Neal Grantham

[email protected]

uspops: US Census Bureau population estimates in R

I am sick and tired of data analyses that do not account for population size!

States with larger populations will simply produce a greater number of MacArthur Fellows. A better judge of “Where Creativity Is Born” (whatever that means) would be to find the rate of MacArthur Fellows among each state’s population.

But look, I am sympathetic to the extra work this requires. Now you must track down a dataset on state populations, which is surprisingly hard to find in a convenient form (I’ve tried!).

Introducing uspops, an R package that contains two datasets provided by the US Census Bureau:

  • us_pops: For each year from 1900 to 2018, the estimated population of the United States on July 1st. Two exceptions are 1970 and 1980 where the estimates are made for April 1st.

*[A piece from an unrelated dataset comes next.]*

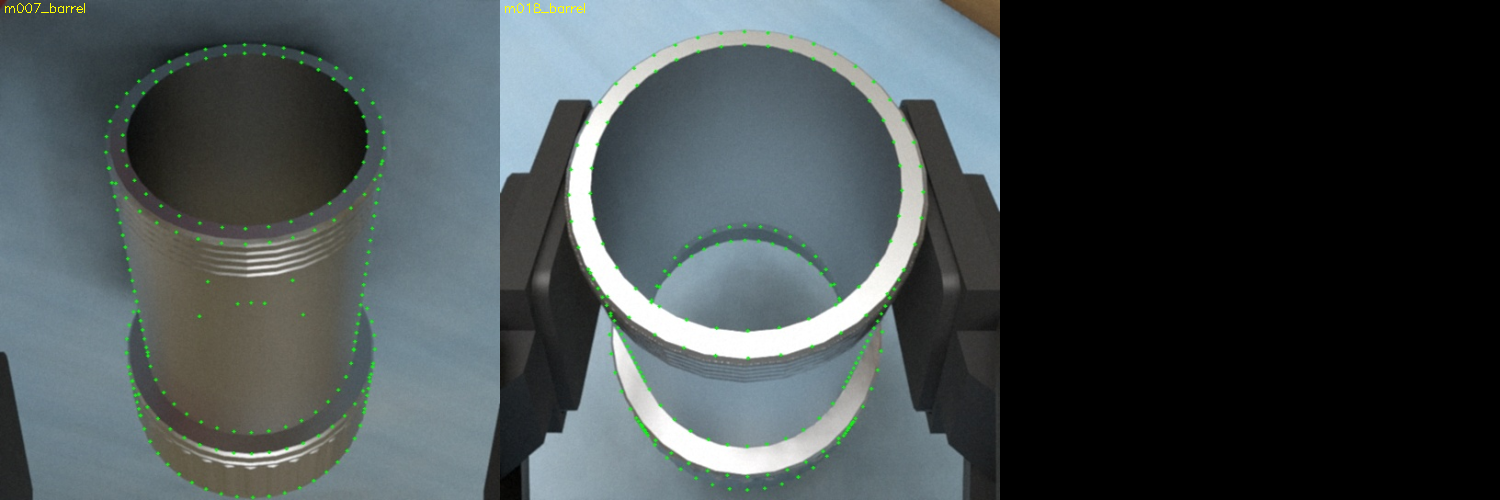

  • state_pops: For each year from 1900 to 2018, the estimated population of all 50 states (Alaska and Hawaii since 1950), District of Columbia, and Puerto Rico (since 2010) on July 1st. Two exceptions are 1970 and 1980 where the estimates are made for April 1st.

Read more at github.com/nsgrantham/uspops.

Let’s see what state populations look like over time.

library(tidyverse)
library(gghighlight)
library(ggdark)
library(uspops)

high_pop_states <- state_pops %>%
  filter(year == 2018) %>%
  arrange(desc(pop)) %>%
  slice(1:10) %>%
  pull(state)

label_params <- list(
  family = "Fira Sans Condensed Light",
  fill = "grey10", 
  direction = "y",
  hjust = -2,
  size = 4,
  segment.size = 0.3
)

ggplot(state_pops, aes(year, pop, color = state)) +
  geom_line(size = 0.5) +
  gghighlight(
    state %in% high_pop_states,
    use_group_by = FALSE, 
    label_key = state,
    label_params = label_params
  ) +
  geom_vline(xintercept = 2018, size = 0.3) +
  scale_y_continuous(
    breaks = 1e6 * seq(0, 40, by = 5), 
    labels = c("0", paste0(seq(5, 40, by = 5), "M"))
  )  +
  scale_x_continuous(
    breaks = c(seq(1900, 2010, by = 10), 2018), 
    labels = c("1900", paste0("'", seq(10, 90, by = 10)), "2000", "'10", "'18"),
    limits = c(1900, 2035)
  ) +
  labs(
    title = "California is the most populous state at nearly 40 million people in 2018",
    subtitle = "This is more than double the population of New York, which California overtook in 1963",
    y = "Population estimate",
    x = NULL,
    caption = "Source: US Census Bureau | Graphic: @nsgrantham"
  ) +
  dark_theme_minimal(
    base_family = "Fira Sans Condensed Light", 
    base_size = 14
  ) +
  theme(
    panel.grid.major = element_line(size = 0.5, color = "grey20"),
    panel.grid.minor = element_blank(),
    plot.title = element_text(family = "Fira Sans Condensed", face = "bold"),
    plot.background = element_rect(fill = "grey10", color = "grey10"),
    plot.margin = unit(c(1, 1, 1, 1), "lines")
  )

California is the most populous state followed by Texas, Florida, and New York

I am not motivated to recreate the Upshot’s visualization with MacArthur Fellows relative to state populations. Judging by this state population plot, however, it appears New York will surely remain on top of, um, birthing creativity, and California will not hold on to 2nd place.